OPPONENTS OF BUCHANAN FIGHT FOR PARTY NAME

By Chelyen Davis
The News & Advance

A day after Pat Buchanan's faction of the Reform Party filed a court motion to bar opponents within the party from using the party's name, those opponents say they're prepared to fight for Reform Party principles.

Sue Harris DeBauche is the Virginia state chairwoman for the Reform Party, elected before the party's factions widened into a final split earlier this month at the national convention. She and John Hagelin, an Iowa physicist nominated to run for president by some members of the Reform Party, are named in the motion filed by Buchanan supporters Tuesday.

The motion, to be heard next Wednesday in U.S. District Court in Lynchburg, seeks to stop DeBauche and other proponents of Hagelin from using the Reform Party name, Web site or money and from trying to get Hagelin on the state ballot as the Reform Party's presidential candidate.

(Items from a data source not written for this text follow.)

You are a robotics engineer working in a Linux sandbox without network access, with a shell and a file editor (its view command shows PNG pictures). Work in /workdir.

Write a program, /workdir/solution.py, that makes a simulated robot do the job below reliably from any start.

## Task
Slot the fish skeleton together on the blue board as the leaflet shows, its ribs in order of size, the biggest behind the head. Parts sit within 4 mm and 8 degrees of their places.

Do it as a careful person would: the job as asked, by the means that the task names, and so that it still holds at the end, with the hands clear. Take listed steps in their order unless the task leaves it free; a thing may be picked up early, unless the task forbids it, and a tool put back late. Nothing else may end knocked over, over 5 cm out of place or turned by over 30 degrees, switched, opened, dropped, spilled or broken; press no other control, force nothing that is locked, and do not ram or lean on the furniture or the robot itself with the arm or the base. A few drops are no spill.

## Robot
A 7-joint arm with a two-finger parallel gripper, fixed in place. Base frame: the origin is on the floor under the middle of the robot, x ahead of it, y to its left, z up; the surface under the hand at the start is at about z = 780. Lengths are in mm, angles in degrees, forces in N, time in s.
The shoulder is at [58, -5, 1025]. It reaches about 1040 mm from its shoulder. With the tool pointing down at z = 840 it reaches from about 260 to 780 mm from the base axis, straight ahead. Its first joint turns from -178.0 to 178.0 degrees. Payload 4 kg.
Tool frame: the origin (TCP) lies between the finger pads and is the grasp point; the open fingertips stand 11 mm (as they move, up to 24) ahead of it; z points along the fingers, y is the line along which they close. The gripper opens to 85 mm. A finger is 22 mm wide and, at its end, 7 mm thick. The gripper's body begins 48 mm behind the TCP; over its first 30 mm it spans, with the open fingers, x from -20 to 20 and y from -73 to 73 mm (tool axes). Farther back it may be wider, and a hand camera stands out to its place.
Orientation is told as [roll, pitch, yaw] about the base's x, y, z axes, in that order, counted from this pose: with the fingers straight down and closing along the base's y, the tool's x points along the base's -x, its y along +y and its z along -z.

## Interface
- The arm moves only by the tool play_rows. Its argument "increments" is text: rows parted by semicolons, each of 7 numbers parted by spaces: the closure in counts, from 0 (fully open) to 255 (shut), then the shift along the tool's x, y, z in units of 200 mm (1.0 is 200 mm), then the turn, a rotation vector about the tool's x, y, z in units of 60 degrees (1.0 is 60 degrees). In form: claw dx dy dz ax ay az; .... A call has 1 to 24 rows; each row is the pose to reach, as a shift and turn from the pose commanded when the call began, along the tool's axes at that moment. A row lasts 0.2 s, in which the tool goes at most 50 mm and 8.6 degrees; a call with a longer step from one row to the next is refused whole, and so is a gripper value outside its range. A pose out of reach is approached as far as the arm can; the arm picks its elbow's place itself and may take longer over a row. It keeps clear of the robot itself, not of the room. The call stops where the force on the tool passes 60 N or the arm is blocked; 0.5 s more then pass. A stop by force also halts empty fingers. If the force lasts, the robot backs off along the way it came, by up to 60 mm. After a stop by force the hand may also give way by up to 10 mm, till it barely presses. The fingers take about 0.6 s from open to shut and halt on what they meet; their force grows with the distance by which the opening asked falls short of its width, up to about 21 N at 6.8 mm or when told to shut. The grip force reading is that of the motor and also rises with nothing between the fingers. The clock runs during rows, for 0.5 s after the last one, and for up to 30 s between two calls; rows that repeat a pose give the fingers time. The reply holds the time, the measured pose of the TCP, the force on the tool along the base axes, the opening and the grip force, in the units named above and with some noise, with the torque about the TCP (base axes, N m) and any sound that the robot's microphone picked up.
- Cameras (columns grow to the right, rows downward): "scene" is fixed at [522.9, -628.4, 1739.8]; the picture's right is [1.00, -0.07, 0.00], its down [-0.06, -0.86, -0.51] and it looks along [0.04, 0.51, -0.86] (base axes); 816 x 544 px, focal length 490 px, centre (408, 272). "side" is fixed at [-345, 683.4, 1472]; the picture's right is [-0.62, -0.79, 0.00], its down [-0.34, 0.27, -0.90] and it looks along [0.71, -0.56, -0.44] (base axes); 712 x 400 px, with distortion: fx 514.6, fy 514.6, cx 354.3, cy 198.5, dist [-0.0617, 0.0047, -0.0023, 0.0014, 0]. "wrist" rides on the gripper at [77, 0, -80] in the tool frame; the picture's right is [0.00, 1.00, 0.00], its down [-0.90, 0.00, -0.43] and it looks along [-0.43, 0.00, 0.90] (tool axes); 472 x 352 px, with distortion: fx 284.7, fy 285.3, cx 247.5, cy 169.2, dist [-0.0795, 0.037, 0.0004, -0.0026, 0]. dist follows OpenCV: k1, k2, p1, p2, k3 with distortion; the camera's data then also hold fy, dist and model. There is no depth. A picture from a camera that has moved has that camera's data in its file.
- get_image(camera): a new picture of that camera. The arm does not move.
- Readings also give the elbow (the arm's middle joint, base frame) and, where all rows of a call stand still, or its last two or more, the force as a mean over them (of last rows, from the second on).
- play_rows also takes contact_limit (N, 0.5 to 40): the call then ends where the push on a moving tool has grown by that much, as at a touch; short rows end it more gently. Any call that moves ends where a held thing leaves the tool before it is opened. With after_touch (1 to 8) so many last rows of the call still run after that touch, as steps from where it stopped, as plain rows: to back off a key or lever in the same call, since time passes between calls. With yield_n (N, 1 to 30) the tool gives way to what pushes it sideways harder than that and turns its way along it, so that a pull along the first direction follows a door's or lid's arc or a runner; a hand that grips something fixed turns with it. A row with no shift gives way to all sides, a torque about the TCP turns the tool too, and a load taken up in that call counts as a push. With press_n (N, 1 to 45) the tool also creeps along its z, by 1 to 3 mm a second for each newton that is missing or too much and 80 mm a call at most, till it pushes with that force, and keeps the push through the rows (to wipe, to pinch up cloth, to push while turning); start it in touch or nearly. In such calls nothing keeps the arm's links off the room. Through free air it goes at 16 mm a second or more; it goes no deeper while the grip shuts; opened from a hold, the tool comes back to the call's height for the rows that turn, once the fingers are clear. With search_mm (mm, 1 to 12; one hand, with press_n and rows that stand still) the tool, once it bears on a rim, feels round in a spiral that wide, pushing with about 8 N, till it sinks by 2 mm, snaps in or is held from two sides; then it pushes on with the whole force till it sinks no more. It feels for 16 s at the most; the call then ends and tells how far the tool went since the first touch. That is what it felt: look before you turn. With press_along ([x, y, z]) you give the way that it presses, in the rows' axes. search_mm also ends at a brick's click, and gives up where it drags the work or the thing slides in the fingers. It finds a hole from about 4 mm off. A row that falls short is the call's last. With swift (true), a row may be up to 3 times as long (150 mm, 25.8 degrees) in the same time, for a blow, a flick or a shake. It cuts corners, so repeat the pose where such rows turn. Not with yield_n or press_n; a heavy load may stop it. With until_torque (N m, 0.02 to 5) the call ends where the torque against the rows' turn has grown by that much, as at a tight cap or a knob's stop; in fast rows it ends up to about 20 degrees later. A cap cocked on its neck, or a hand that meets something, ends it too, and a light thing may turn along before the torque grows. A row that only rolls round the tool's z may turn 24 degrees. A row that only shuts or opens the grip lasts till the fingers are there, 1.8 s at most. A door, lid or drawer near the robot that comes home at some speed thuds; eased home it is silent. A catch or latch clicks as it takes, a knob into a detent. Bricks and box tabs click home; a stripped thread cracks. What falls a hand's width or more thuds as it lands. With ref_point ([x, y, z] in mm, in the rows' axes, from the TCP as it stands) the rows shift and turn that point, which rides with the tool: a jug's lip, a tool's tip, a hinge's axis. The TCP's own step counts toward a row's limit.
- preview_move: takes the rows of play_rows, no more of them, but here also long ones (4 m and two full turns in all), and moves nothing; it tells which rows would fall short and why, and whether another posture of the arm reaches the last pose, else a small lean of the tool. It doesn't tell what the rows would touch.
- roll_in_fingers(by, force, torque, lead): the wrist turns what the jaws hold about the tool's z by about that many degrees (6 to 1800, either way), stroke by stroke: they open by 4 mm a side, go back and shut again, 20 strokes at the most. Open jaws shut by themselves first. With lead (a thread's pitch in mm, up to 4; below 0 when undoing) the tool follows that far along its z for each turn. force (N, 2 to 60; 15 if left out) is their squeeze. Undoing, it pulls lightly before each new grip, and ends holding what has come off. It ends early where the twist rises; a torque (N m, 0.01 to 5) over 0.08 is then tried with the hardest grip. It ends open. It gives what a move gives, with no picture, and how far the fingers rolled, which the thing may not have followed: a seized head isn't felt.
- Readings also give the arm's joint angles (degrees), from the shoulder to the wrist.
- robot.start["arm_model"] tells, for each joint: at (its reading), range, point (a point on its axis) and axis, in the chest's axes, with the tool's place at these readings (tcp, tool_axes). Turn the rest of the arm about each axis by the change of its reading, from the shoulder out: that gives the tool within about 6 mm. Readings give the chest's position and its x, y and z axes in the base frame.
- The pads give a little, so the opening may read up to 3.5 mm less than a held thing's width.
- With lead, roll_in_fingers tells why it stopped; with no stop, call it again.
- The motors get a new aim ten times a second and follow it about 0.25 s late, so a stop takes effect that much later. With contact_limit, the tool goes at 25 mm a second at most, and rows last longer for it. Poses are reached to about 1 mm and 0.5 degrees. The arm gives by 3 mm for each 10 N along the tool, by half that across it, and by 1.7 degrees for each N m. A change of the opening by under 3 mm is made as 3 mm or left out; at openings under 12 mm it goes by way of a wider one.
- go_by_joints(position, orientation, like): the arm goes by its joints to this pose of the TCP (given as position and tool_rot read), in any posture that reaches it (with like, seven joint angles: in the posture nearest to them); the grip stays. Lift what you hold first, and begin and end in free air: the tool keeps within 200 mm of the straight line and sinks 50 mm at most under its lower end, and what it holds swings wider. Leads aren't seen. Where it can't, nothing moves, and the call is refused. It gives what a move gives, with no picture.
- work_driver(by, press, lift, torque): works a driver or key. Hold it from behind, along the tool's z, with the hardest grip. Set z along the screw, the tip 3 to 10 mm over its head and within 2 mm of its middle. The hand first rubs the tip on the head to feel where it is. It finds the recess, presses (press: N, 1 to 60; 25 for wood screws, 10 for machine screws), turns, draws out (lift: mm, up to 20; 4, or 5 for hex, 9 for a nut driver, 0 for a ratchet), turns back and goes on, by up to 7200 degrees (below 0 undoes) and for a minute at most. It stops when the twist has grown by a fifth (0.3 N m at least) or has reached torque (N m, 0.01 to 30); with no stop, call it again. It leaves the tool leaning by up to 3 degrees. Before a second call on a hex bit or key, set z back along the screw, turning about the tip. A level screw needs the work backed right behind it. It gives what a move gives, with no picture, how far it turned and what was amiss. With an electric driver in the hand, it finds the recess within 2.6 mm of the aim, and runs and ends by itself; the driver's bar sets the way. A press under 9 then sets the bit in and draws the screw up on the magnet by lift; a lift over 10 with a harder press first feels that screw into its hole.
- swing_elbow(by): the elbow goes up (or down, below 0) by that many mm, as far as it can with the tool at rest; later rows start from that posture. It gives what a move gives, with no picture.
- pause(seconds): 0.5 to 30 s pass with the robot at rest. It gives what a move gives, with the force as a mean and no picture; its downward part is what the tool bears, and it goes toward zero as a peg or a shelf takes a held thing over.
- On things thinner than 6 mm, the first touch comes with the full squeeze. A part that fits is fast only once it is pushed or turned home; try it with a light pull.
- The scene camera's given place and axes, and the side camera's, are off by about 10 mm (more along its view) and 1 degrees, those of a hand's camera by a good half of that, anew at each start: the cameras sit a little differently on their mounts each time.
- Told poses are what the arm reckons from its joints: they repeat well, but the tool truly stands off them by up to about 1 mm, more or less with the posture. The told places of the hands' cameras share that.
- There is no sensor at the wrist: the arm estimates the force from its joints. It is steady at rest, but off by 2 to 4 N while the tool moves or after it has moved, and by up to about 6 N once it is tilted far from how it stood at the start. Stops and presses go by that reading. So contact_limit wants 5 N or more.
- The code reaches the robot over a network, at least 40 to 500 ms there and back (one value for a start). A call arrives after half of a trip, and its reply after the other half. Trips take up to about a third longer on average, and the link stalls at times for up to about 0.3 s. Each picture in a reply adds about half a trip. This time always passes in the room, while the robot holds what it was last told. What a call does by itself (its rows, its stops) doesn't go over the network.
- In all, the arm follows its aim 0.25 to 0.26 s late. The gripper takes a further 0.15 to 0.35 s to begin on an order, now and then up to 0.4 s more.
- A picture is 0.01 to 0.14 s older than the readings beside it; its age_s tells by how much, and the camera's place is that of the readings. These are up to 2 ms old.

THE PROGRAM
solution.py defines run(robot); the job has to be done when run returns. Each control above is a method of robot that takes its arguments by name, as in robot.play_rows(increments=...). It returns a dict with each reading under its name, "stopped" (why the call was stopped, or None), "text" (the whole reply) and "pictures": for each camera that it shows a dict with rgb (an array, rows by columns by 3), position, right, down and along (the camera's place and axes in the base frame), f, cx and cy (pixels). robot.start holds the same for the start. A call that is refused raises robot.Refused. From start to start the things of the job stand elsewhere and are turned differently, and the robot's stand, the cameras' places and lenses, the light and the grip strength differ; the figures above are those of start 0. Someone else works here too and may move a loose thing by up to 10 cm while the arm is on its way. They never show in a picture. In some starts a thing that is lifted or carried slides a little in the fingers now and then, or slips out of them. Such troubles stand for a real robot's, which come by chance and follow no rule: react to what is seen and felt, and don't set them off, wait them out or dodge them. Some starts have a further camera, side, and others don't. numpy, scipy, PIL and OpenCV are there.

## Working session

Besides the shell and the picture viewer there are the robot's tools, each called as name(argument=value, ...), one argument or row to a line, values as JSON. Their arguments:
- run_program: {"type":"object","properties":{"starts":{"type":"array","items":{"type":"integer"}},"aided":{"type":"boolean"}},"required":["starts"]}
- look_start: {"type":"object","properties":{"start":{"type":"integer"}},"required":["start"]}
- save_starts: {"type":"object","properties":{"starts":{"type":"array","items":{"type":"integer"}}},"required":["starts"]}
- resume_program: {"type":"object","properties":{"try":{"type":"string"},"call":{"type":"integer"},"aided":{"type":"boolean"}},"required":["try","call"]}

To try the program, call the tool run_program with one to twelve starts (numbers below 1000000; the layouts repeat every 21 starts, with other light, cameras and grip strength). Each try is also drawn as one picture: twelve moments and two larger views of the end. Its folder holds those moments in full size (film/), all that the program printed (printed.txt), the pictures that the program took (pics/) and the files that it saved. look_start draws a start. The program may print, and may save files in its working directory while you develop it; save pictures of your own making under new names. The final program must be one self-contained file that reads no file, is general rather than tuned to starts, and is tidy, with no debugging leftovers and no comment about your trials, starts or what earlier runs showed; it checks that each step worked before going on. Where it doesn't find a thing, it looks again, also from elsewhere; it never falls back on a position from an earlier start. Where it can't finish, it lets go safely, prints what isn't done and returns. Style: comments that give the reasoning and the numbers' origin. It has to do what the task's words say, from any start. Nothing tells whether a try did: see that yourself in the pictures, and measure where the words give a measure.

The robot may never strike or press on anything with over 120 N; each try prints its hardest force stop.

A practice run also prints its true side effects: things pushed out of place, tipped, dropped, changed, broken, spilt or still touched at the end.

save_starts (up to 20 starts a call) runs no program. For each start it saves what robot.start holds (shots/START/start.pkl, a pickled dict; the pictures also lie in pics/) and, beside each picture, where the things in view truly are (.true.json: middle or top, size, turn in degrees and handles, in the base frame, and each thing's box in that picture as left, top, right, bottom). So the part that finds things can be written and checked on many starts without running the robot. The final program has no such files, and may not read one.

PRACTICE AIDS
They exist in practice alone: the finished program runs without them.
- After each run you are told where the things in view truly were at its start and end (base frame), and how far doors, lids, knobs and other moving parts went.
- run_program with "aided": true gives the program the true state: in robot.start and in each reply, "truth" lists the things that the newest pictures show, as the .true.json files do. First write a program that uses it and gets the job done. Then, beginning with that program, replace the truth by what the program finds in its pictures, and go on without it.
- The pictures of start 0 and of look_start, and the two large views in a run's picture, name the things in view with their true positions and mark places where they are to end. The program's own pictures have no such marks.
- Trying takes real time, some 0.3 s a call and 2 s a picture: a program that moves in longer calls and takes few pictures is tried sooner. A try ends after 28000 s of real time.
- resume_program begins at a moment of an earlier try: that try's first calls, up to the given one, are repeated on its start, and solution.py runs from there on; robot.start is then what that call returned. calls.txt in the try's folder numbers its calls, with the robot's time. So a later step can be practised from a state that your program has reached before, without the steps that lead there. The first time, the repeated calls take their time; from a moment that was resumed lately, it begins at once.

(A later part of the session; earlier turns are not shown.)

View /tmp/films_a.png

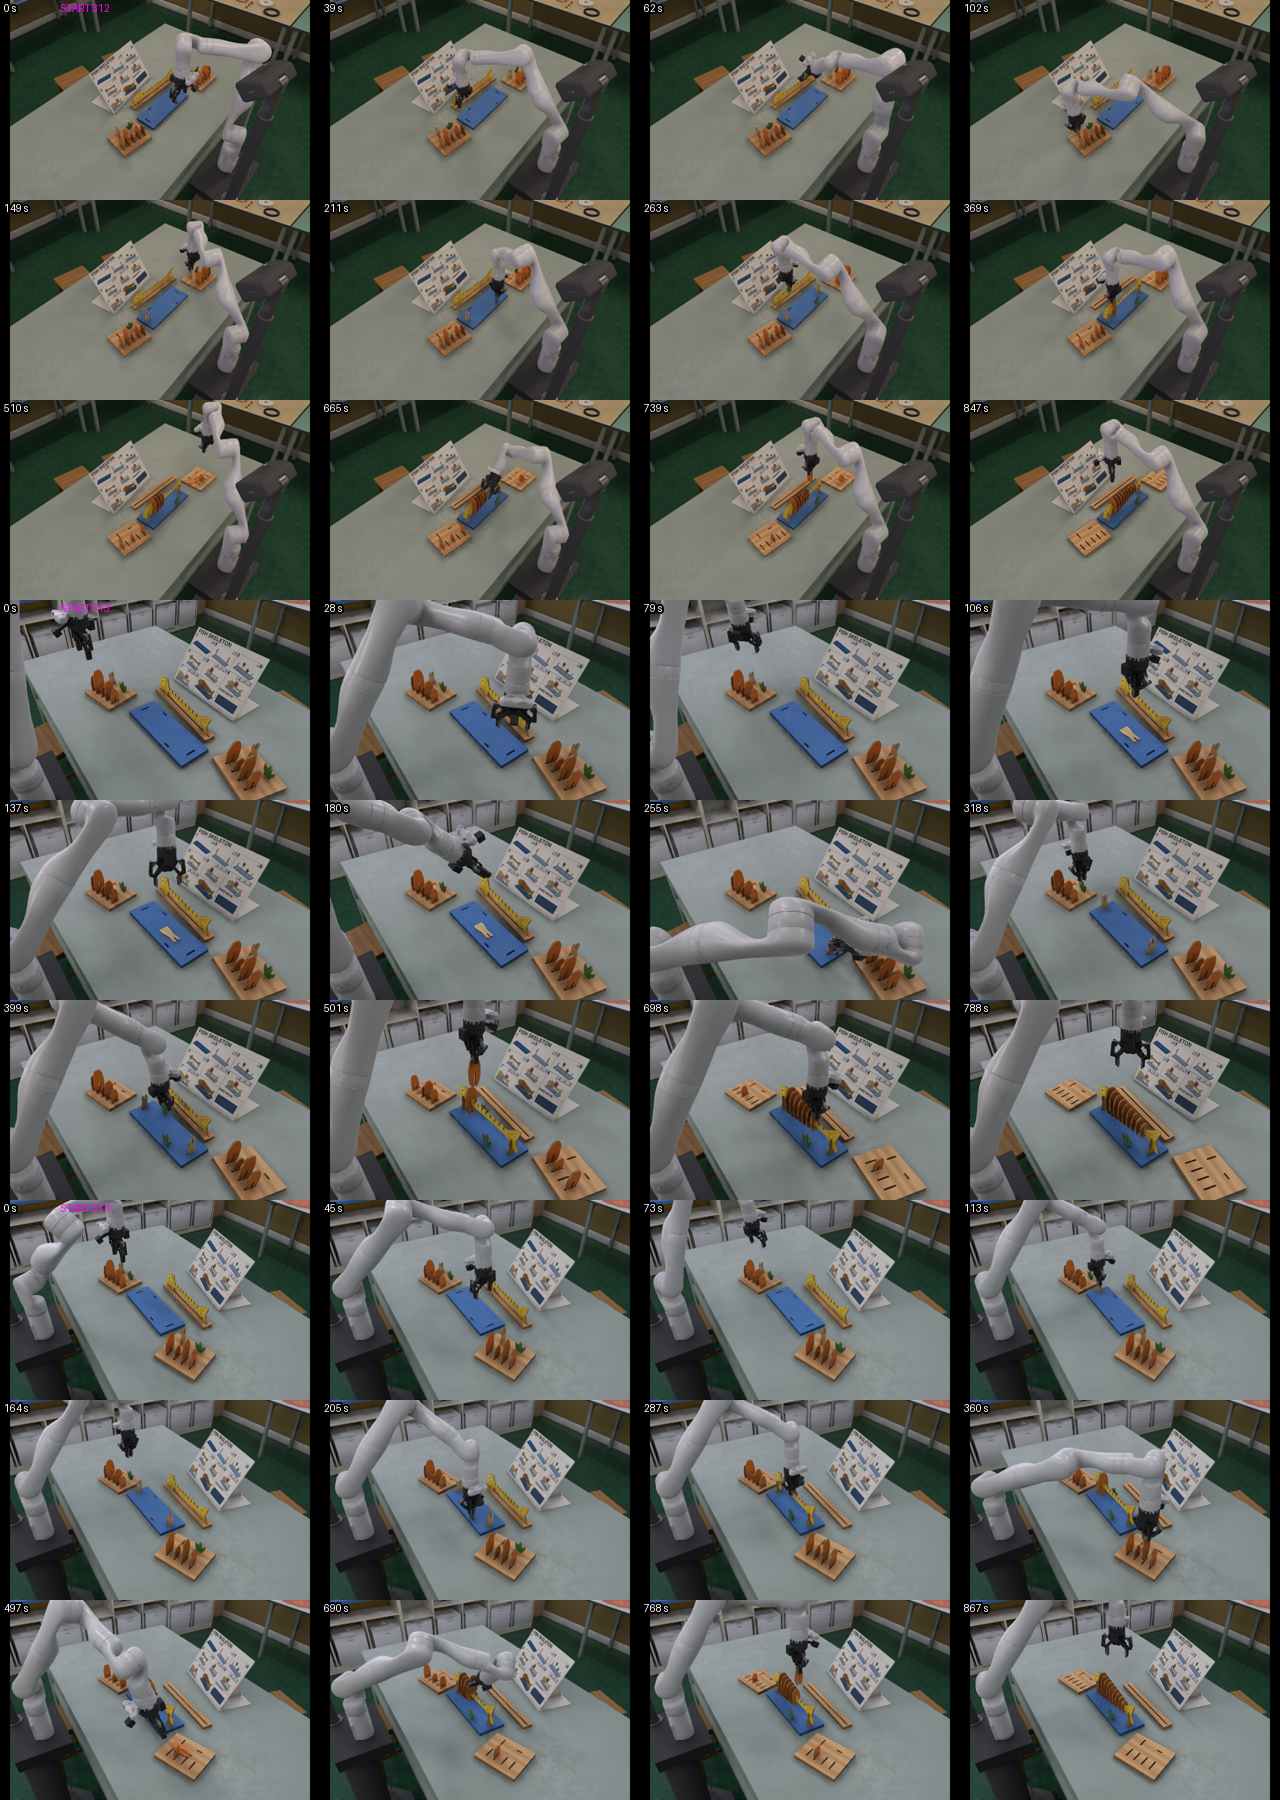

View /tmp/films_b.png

The motion has its roots in a party split that had been growing for months and culminated in a walk-out during the party's national convention two weeks ago. Buchanan's supporters claimed they had enough delegate votes to nominate Buchanan for president; opposing delegates left the convention, staged their own and nominated Hagelin. Now the fight is over which side is the real Reform Party. At stake is $12.5 million in federal election money.

DeBauche says her side is the real one, and she plans to fight Buchanan's motion. She also says the attorney who filed the motion, Dale Cooter, was fired from the Reform Party by its executive committee on July 29.

"We are the legal party and Pat Buchanan and Dale Cooter are trying to steal" the party's name and money, DeBauche said. "I am the legal state chair. These (Hagelin and running mate Nat Goldhaber) are the candidates. We are the party. These people have been involved three to six months. I have been in this movement for eight years." ...

The motion seeks to stop DeBauche and Hagelin supporters from trying to get their candidate's name on the ballot in Virginia for the November presidential election. Virginia requires 10,000 signatures on petitions for a candidate to be on the ballot, and the deadline is Friday.

Buchanan's supporters have said they are close to the required 10,000, and DeBauche said Hagelin's supporters are as well. She said the signatures are due to be counted today and she'll know for sure if Hagelin has enough support to get on the ballot.

"We try for double, and at least half more than what we need," she said.